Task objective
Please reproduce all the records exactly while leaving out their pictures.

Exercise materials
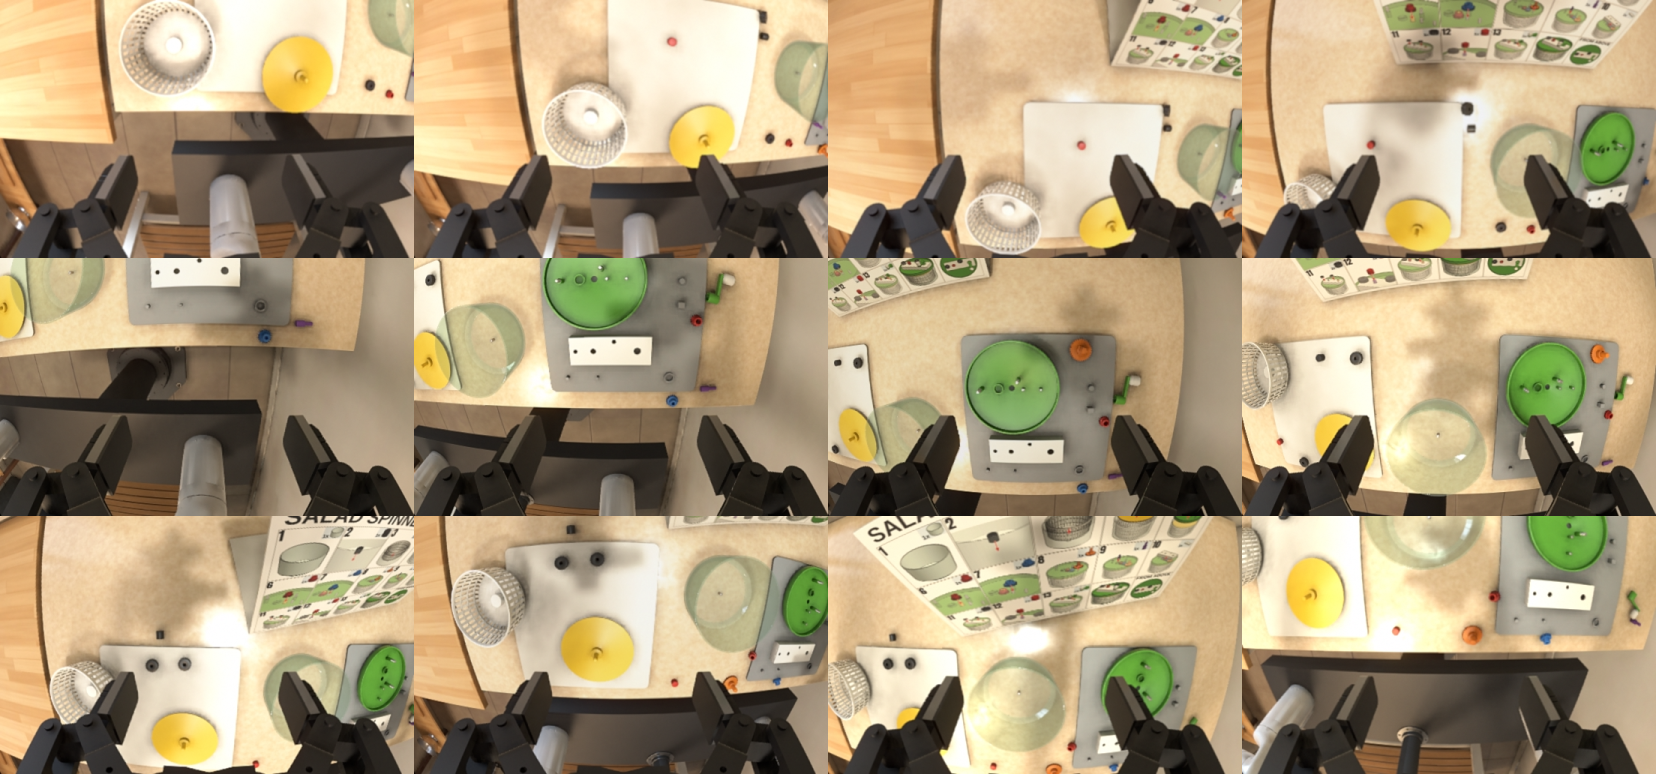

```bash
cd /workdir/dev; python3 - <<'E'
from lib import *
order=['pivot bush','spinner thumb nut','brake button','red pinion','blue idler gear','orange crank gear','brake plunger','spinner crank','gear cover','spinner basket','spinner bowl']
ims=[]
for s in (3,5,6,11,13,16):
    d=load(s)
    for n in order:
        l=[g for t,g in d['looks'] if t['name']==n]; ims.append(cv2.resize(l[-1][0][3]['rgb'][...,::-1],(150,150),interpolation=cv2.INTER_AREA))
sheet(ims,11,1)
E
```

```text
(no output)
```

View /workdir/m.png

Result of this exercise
```bash
cd /workdir/dev; python3 - <<'E'
from lib import *
order=['pivot bush','spinner thumb nut','brake button','red pinion','blue idler gear','orange crank gear','brake plunger','spinner crank','gear cover','spinner basket','spinner bowl']
ims=[]
for s in (3,5,6,11,13,16):
    d=load(s)
    for n in order:
        l=[g for t,g in d['looks'] if t['name']==n]; ims.append(cv2.resize(l[-1][0][3]['rgb'][...,::-1],(150,150),interpolation=cv2.INTER_AREA))
sheet(ims,11,1)
E
```

```text
(no output)
```

View /workdir/m.png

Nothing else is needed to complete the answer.